A Toxin From Scorpion Venom Combined With A Fluorescent Beacon Specifically Lights Up A Variety Of Cancers

You finally have a clear view of the patient's brain and begin carefully inspecting the tissue. The MRI scans show most of the tumor in the left rear quadrant of the brain. The patterned folds present elsewhere in the brain are disrupted here, and the tissue is irregular, slightly less firm. You recognize this as not normal brain tissue, but the surface of tumor you must remove. It's important to remove the entire tumor; otherwise the cancer can return and may become even harder to treat. But if you remove too much, the damages can be severe and permanent. If only it didn't all look about the same. You hold a silent breath and start to cut.

"You guys need to come up with some way to make these cancer cells light up so that we can see them,” said Richard Ellenbogen, the chief of neurosurgery at Children's Hospital and Regional Medical Center in Seattle. It was time for "tumor board,” a conference where surgeons, oncologists, radiologists, nurses, and other medical staff discuss any complicated cancer cases in the hospital. Topics could include anything from assessing scans for potential relapse to planning upcoming difficult treatments.

That day, Ellenbogen was discussing a particularly troublesome case in which surgeons left behind part of a young girl's brain tumor because it looked just like normal brain. For the last 20 years, Ellenbogen had thought about how to light up brain cancer cells. He turned to Jim Olson and said, "I believe your lab can come up with the answer.”
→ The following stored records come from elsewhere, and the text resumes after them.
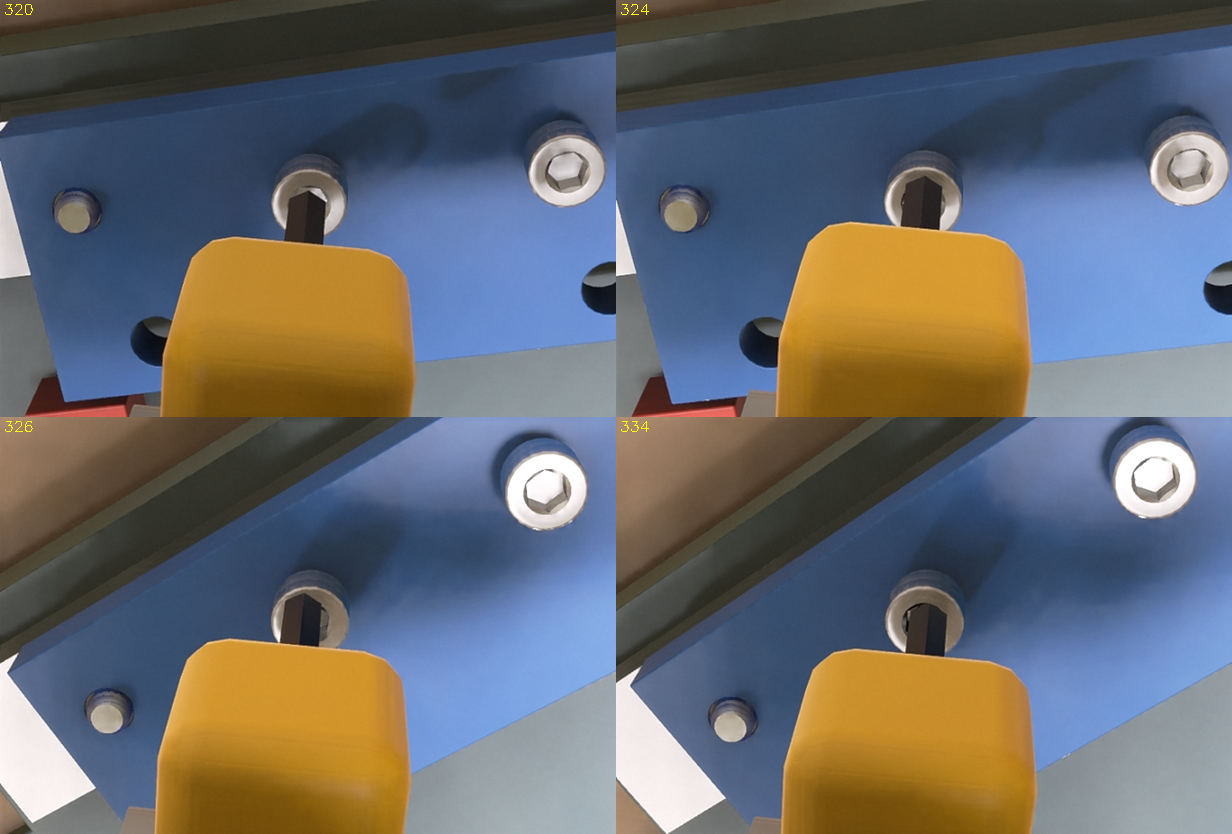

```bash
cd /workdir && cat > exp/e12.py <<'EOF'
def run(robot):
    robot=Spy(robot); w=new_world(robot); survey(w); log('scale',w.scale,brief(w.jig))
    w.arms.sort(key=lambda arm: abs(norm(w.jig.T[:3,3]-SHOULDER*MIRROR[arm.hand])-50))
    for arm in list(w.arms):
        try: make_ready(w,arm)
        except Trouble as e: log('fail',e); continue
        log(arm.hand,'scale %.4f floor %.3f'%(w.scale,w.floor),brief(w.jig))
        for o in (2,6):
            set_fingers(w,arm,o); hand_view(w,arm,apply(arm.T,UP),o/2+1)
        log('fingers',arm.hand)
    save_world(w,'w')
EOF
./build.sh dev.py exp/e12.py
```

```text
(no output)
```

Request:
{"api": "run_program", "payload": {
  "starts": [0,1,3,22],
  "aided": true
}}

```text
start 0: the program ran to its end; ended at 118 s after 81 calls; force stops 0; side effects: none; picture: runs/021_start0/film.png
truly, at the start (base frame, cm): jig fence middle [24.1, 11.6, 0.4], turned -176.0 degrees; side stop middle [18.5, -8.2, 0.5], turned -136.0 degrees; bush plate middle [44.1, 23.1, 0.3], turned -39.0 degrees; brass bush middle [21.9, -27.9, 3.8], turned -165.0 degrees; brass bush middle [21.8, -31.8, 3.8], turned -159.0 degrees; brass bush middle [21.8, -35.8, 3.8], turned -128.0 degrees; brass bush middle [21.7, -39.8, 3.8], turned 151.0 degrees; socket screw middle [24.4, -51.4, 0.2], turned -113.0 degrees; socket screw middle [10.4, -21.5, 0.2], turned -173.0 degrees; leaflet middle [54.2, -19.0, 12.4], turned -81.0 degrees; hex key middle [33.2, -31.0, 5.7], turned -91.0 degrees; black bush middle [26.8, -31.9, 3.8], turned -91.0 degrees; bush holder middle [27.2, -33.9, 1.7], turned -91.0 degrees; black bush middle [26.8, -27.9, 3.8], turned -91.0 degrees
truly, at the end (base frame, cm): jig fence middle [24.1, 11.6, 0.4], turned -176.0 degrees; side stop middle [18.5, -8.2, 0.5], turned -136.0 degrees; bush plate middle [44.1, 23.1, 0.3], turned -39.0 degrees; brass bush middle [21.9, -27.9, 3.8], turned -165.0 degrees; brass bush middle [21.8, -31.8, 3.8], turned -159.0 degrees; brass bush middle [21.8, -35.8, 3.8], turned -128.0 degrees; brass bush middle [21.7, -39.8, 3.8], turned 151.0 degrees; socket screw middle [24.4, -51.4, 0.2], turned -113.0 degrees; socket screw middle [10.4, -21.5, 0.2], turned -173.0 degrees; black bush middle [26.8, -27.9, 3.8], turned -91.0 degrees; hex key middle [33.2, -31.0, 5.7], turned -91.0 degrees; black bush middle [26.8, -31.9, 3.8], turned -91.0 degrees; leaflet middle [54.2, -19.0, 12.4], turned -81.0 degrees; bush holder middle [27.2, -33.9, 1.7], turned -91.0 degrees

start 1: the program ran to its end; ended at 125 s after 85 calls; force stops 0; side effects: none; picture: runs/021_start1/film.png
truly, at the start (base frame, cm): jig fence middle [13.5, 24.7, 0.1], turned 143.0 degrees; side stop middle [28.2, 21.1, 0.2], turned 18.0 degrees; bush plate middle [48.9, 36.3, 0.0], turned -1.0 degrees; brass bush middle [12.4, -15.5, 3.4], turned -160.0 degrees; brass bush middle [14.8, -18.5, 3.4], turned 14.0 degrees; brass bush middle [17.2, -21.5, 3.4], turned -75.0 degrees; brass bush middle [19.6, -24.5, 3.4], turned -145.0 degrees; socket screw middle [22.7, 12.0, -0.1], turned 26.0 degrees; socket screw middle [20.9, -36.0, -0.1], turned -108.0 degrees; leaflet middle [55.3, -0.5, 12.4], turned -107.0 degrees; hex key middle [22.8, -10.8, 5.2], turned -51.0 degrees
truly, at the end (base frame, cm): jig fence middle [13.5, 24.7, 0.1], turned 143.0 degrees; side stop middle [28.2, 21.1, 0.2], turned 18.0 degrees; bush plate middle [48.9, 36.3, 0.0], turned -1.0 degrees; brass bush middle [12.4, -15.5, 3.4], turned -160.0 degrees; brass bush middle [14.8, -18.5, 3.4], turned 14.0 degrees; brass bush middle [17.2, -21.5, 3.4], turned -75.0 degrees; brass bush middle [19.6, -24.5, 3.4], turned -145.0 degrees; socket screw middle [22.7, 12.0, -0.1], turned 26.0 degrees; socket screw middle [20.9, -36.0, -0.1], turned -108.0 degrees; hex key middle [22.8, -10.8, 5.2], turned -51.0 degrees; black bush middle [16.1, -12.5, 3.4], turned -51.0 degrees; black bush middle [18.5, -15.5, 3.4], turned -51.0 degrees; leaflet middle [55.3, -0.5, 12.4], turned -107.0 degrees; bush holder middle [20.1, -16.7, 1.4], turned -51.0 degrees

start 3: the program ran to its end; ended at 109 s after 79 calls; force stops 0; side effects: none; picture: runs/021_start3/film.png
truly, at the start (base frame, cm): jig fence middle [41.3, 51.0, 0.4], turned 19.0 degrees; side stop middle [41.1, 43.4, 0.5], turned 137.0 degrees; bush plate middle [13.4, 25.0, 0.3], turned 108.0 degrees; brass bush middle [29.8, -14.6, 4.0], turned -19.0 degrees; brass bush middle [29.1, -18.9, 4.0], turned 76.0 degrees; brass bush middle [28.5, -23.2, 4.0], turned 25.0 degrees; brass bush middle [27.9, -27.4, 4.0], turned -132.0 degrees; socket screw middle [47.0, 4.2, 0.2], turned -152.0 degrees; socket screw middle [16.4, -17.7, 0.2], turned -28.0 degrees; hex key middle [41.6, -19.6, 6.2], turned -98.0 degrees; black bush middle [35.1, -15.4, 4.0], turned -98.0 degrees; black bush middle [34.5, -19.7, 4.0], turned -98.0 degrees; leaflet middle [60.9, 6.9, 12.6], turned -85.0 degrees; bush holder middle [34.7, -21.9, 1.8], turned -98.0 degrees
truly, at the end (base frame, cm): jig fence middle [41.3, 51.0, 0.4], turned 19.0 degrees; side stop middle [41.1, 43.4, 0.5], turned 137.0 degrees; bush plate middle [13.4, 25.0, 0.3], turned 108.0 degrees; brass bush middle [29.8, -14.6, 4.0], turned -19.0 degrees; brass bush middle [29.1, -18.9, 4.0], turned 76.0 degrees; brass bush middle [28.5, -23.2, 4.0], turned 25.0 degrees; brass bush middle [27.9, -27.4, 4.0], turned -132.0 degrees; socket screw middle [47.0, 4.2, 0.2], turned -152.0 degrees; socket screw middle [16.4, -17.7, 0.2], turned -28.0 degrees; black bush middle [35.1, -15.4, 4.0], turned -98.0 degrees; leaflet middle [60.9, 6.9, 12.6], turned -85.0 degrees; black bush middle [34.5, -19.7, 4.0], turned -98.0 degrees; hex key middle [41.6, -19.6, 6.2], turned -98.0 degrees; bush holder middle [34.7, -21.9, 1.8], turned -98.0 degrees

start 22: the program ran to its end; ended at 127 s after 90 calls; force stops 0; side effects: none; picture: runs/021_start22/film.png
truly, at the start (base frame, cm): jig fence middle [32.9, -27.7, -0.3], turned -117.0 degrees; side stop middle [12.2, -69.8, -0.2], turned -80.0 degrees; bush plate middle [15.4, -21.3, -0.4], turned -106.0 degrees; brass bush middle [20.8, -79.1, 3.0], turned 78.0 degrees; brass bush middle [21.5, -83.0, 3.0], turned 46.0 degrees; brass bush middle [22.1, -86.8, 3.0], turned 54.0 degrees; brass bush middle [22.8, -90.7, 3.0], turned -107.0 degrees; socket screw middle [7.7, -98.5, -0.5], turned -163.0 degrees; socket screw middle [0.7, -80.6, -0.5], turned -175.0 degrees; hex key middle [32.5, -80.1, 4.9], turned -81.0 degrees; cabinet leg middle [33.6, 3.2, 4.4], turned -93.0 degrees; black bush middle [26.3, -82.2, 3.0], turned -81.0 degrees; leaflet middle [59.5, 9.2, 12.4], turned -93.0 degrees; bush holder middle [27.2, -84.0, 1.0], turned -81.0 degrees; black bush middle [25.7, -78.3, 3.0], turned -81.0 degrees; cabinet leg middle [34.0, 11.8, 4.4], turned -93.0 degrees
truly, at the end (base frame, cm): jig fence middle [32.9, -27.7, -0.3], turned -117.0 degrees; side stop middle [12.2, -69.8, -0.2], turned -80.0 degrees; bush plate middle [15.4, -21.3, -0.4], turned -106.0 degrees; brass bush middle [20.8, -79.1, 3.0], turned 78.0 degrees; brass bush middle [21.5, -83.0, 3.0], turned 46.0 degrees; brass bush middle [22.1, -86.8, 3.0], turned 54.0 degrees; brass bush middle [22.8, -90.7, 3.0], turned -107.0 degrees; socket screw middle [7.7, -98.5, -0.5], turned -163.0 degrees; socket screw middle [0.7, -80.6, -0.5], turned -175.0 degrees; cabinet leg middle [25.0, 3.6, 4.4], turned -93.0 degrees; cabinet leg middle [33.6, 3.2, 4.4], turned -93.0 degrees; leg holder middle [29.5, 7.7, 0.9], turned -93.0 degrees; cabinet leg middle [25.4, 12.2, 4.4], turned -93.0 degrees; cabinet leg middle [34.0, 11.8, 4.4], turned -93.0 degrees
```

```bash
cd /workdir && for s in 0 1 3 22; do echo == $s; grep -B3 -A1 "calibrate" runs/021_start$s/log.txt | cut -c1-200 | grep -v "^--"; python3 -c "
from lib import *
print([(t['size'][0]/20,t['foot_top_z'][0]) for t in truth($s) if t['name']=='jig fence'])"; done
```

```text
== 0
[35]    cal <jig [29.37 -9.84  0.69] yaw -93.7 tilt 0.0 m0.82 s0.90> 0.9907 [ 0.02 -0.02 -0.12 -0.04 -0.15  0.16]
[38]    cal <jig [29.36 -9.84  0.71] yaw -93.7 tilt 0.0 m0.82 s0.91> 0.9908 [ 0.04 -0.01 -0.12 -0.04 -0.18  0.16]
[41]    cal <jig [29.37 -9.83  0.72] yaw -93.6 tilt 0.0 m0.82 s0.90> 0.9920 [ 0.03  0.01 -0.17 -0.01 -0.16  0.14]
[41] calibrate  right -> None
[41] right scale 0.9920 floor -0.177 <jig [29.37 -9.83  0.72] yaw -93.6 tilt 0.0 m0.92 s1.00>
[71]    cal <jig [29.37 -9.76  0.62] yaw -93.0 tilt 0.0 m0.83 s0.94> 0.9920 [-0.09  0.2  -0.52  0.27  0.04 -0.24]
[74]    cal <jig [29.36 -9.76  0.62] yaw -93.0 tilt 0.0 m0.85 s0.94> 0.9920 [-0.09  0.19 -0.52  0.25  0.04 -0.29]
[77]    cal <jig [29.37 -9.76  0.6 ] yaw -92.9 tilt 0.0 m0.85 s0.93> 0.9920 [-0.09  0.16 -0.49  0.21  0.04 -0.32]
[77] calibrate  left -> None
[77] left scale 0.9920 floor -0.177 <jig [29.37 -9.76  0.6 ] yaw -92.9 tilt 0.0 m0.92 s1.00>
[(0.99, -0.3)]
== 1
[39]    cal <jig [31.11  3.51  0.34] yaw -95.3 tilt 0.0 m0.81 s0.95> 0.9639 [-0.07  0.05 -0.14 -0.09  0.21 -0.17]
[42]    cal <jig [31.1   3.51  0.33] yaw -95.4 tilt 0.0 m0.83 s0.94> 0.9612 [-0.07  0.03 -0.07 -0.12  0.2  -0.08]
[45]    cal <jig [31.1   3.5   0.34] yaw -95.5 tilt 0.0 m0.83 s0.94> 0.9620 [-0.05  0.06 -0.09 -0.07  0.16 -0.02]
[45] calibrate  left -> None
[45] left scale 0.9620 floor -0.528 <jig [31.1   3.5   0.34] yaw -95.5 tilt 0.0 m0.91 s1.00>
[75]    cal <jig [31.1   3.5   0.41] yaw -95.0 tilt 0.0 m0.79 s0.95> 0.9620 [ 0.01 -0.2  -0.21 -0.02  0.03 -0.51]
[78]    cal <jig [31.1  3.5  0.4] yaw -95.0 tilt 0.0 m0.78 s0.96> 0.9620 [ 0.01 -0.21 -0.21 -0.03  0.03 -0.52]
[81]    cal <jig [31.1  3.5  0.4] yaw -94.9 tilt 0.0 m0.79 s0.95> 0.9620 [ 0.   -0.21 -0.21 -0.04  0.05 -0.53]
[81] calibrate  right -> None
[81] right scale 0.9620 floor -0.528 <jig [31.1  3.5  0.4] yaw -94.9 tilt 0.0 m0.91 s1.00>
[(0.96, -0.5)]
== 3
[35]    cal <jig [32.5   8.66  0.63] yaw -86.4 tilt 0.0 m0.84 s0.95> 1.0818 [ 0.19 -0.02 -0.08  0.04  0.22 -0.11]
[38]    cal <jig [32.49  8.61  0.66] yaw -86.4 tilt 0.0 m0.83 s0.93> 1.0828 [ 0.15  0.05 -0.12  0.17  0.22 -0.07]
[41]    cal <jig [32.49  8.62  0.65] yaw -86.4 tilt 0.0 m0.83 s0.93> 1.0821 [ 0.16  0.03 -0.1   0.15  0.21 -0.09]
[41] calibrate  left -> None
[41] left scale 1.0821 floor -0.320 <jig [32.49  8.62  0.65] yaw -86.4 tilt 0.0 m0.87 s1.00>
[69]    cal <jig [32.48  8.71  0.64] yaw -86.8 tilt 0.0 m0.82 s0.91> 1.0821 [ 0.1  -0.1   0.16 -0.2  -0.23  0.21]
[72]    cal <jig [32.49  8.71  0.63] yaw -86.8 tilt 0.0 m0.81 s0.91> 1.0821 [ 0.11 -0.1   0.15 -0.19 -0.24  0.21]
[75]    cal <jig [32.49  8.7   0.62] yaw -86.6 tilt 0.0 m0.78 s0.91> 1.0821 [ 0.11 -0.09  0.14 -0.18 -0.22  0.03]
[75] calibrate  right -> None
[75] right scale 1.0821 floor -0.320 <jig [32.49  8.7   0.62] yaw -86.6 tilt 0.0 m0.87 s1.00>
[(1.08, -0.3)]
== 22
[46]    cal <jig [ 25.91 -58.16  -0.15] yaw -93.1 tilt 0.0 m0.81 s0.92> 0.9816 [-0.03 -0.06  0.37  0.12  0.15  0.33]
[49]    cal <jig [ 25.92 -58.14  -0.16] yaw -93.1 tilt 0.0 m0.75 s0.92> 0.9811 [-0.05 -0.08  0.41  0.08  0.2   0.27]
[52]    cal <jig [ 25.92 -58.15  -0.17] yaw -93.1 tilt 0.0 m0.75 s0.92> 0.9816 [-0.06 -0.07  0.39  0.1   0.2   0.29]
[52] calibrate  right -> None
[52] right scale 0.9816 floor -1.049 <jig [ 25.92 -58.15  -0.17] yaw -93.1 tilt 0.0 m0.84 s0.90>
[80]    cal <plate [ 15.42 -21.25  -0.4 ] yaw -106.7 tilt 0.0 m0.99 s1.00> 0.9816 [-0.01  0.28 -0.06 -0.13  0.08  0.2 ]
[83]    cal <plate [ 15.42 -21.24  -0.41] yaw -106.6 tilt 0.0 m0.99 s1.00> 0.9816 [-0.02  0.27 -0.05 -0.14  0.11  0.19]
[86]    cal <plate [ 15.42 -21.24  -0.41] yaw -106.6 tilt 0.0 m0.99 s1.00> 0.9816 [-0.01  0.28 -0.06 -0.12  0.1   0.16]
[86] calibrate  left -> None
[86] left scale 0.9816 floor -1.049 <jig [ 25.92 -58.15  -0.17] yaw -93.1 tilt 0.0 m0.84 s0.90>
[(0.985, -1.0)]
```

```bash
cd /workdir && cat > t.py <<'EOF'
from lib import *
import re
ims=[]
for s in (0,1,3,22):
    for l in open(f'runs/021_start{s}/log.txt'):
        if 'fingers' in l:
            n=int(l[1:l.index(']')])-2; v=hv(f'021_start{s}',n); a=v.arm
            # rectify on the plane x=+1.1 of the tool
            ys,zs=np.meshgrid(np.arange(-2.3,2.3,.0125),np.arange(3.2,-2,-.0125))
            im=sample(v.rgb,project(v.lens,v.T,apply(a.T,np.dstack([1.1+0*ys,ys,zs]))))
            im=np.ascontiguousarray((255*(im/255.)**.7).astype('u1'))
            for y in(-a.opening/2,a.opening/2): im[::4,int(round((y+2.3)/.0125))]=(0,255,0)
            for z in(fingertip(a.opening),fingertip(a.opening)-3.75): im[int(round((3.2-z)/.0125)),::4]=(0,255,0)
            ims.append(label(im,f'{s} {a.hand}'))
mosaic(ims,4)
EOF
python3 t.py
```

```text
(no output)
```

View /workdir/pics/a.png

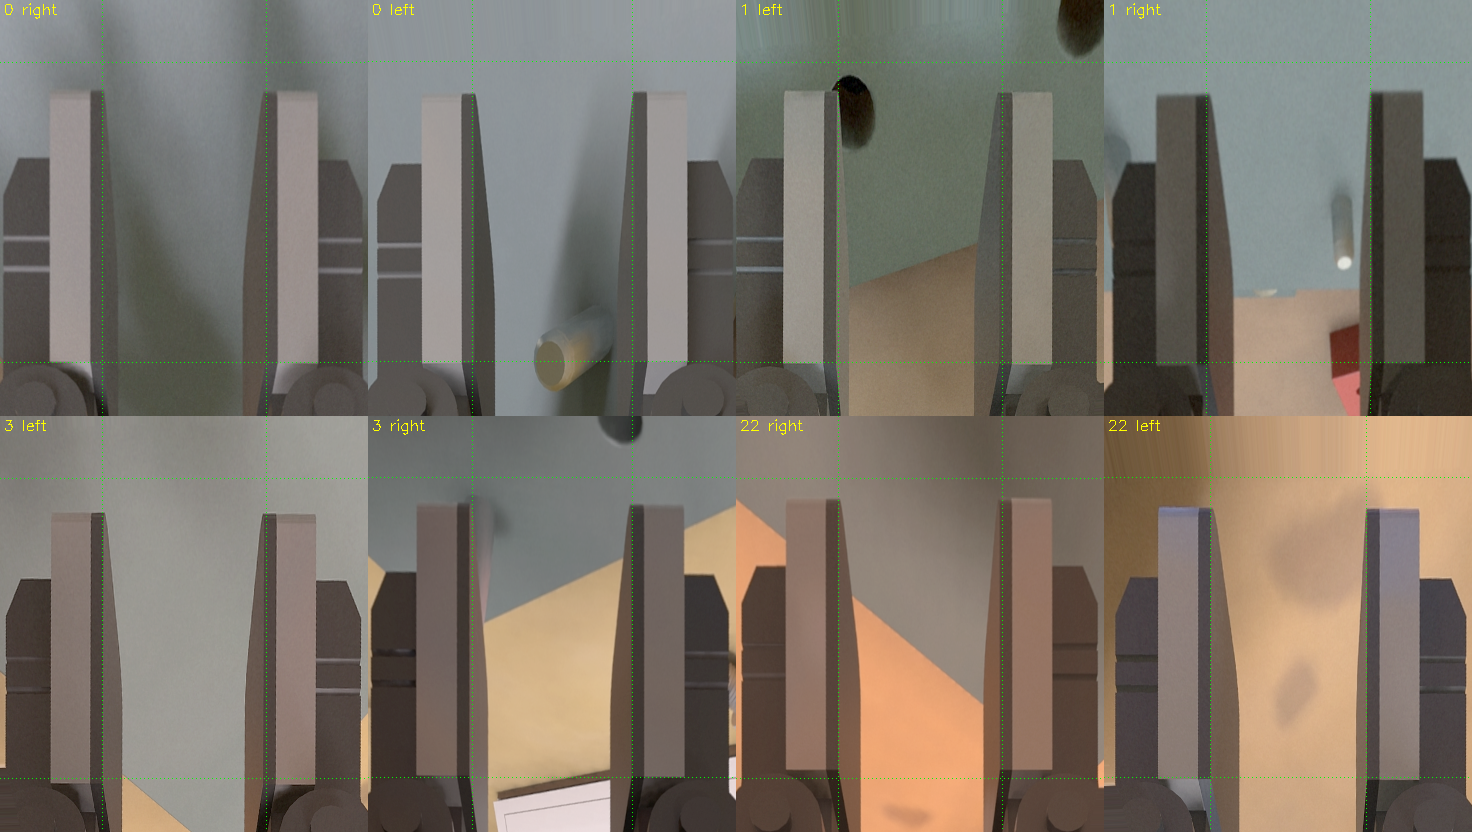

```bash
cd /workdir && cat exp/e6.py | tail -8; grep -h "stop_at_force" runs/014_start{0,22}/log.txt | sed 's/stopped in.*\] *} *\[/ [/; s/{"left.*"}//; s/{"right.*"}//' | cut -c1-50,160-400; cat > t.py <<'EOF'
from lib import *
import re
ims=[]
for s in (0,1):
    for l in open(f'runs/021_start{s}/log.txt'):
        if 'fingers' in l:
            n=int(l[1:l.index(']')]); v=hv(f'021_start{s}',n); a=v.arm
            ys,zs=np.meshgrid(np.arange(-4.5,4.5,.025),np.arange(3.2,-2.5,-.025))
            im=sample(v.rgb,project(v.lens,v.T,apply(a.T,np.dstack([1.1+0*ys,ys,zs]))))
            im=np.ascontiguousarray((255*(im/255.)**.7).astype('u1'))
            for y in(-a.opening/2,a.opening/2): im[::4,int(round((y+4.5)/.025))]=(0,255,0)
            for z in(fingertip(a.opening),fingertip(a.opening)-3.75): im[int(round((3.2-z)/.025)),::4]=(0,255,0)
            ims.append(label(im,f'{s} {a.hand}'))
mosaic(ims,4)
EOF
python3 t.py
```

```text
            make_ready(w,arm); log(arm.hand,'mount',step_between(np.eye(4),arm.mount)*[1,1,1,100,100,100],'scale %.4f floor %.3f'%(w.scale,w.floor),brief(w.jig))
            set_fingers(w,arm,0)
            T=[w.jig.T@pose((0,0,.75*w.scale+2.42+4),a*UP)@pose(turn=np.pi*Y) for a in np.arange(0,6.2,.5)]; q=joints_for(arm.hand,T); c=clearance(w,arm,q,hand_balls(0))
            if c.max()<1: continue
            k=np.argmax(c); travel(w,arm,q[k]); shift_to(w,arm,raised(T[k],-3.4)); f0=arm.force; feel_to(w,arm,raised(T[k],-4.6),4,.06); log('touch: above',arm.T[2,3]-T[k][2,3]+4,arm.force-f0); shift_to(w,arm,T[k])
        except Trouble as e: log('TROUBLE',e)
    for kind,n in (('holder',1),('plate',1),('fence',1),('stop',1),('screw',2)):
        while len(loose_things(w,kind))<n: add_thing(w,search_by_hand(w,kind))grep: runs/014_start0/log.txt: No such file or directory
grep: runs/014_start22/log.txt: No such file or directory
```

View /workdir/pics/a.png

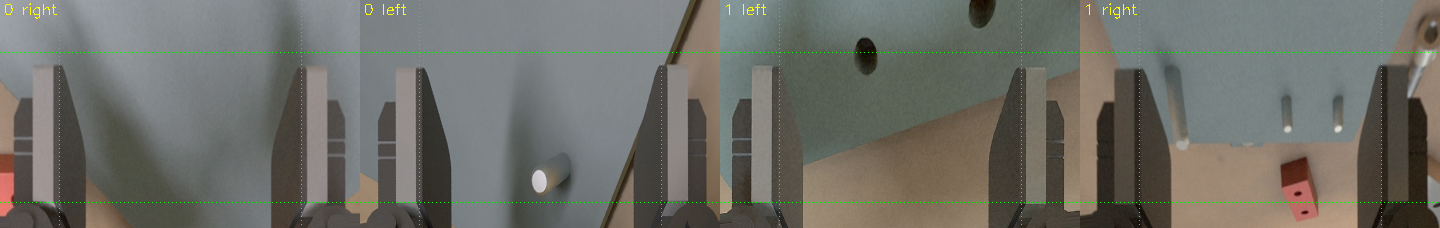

Jim Olson runs a brain cancer research lab at the Fred Hutchinson Cancer Research Center. Last year, his lab released a paper describing the development of "Tumor Paint,” a novel molecule to make cancer cells glow, and his lab is currently testing its use in a variety of mouse cancer models.

Tumor Paint has given Olson a great feeling of satisfaction. Like Ellenbogen, he too had been dreaming of identifying cancer cells for close to 20 years. In 1989, Olson remembers, he was defending his thesis project describing a technique to make tumors detectable by hospitals' scanners. When asked what was next for his project, he replied that he wanted to make the cells actually change color. In 1989, technology hadn't evolved to a point where this feat was possible. Now, after being challenged in the tumor board meeting, Olson started to think there might finally be a way.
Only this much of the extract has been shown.